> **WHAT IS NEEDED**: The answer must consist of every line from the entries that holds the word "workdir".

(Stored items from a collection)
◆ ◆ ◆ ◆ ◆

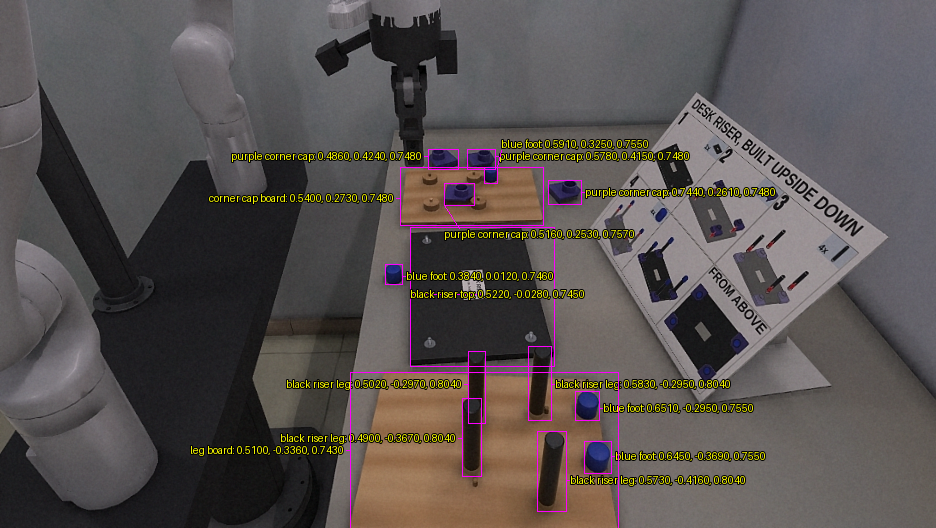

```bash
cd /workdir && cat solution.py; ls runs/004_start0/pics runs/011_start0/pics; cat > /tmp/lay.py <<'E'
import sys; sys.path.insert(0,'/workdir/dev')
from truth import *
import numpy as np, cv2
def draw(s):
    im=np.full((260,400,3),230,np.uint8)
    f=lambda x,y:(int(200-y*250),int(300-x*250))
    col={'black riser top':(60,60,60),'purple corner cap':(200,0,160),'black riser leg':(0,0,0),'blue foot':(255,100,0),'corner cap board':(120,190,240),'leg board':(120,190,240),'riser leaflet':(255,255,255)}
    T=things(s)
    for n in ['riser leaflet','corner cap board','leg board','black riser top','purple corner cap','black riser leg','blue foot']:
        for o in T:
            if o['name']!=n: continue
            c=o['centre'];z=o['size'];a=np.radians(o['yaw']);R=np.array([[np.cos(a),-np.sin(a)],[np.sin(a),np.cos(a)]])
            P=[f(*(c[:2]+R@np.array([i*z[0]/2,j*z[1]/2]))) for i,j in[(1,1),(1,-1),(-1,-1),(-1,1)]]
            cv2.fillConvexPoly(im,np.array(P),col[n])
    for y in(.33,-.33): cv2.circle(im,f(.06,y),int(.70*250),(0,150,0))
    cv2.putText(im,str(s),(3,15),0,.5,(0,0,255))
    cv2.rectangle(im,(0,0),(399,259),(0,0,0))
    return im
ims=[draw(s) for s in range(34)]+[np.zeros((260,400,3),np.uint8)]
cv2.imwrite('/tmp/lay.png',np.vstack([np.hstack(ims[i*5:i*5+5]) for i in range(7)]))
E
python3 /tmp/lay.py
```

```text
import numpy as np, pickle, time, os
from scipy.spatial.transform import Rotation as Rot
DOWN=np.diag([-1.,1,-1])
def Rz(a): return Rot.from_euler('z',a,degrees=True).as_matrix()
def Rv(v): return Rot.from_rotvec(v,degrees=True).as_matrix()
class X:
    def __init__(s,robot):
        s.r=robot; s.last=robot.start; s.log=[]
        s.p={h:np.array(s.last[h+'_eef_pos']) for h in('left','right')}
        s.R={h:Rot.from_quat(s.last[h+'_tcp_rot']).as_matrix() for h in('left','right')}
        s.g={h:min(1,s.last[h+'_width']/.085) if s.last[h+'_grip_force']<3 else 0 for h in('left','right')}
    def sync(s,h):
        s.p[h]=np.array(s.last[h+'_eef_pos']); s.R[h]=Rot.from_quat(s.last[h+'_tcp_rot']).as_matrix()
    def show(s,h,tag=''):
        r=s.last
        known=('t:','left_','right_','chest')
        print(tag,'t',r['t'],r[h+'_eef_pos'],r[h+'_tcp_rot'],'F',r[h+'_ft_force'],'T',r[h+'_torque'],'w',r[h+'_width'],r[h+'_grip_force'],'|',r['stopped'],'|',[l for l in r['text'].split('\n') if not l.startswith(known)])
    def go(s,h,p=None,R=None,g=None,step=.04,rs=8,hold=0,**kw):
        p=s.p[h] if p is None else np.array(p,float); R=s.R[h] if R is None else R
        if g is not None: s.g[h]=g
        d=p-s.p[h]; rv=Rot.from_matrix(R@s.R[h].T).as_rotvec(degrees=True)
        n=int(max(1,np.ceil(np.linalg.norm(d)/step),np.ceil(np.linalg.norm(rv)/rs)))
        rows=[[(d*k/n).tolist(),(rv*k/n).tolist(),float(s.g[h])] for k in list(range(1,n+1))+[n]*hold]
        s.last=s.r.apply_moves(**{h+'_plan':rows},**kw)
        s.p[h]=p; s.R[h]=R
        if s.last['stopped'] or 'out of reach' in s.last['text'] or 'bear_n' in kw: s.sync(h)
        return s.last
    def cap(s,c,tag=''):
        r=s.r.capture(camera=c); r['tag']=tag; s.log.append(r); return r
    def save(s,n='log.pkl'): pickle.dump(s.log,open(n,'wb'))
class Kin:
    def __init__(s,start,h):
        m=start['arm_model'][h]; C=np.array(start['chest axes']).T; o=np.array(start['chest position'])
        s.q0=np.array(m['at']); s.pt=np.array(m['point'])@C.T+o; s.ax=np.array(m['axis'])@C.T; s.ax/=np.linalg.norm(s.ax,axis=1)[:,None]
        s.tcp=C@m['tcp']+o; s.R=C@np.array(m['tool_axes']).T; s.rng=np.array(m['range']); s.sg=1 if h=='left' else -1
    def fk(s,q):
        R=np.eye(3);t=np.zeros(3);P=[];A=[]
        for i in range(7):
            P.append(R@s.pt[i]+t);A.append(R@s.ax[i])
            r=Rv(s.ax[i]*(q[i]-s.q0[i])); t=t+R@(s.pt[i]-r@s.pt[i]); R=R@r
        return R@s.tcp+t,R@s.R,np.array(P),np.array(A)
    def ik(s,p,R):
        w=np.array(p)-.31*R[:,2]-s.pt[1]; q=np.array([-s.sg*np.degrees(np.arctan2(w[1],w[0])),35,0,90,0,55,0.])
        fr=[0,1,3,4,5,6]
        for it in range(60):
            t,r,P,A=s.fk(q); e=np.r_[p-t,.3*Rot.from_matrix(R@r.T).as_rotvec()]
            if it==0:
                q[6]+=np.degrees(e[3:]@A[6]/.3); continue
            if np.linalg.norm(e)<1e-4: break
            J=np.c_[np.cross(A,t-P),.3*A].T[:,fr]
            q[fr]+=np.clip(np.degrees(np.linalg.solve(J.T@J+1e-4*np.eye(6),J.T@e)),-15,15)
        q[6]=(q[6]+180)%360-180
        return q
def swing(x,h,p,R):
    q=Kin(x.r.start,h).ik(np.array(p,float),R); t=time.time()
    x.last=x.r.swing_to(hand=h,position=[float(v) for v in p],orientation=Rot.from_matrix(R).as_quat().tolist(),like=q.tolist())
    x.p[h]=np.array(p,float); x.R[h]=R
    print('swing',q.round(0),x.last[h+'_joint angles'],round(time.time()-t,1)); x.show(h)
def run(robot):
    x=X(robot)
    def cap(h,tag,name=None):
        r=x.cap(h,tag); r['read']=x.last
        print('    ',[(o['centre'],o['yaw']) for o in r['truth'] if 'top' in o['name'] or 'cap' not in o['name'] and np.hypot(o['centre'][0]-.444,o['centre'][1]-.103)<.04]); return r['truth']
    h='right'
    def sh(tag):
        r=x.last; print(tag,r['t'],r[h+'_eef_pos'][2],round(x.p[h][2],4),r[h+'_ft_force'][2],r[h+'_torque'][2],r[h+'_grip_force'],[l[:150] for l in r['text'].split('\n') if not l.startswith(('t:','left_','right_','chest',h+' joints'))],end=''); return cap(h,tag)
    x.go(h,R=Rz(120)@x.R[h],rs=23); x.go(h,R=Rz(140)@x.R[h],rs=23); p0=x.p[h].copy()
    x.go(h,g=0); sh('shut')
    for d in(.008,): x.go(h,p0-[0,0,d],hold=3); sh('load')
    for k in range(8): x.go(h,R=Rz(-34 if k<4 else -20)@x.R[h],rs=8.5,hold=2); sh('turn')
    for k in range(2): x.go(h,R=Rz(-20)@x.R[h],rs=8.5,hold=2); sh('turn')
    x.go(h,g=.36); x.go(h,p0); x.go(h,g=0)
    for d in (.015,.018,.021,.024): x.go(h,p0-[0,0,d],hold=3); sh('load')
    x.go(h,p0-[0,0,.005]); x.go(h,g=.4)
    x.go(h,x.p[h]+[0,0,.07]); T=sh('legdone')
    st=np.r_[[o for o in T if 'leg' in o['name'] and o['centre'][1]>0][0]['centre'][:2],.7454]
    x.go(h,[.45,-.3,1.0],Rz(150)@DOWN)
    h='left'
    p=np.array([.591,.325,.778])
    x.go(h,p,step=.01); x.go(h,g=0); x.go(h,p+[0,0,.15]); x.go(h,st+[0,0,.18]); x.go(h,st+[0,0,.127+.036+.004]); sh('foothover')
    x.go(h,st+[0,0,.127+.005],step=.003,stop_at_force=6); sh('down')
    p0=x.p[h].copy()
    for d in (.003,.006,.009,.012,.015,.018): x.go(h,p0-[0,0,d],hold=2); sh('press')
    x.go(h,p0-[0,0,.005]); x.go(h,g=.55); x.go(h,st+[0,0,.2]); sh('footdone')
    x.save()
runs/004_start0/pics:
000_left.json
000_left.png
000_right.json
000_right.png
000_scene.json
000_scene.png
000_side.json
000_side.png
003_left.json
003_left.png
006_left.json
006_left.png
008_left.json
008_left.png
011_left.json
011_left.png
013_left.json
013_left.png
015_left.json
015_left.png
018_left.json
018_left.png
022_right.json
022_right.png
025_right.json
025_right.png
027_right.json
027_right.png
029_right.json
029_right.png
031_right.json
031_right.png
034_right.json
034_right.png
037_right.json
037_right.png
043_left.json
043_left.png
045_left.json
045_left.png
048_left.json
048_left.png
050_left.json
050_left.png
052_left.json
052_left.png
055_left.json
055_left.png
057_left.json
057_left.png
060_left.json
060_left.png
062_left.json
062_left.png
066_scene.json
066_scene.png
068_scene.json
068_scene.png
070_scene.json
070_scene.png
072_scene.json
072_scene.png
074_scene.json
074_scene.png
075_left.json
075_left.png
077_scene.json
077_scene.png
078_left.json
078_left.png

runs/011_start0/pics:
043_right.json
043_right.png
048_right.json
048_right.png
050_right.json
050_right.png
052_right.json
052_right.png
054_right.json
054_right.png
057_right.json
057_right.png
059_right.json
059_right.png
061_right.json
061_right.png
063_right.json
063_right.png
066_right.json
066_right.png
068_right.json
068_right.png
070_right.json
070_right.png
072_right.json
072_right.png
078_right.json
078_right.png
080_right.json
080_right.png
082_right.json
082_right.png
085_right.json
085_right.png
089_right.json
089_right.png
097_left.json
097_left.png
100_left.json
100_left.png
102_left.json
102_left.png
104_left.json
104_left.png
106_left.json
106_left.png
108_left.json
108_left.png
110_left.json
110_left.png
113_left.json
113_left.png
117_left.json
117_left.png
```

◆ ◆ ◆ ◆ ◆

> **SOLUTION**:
cd /workdir && cat solution.py; ls runs/004_start0/pics runs/011_start0/pics; cat > /tmp/lay.py <<'E'
import sys; sys.path.insert(0,'/workdir/dev')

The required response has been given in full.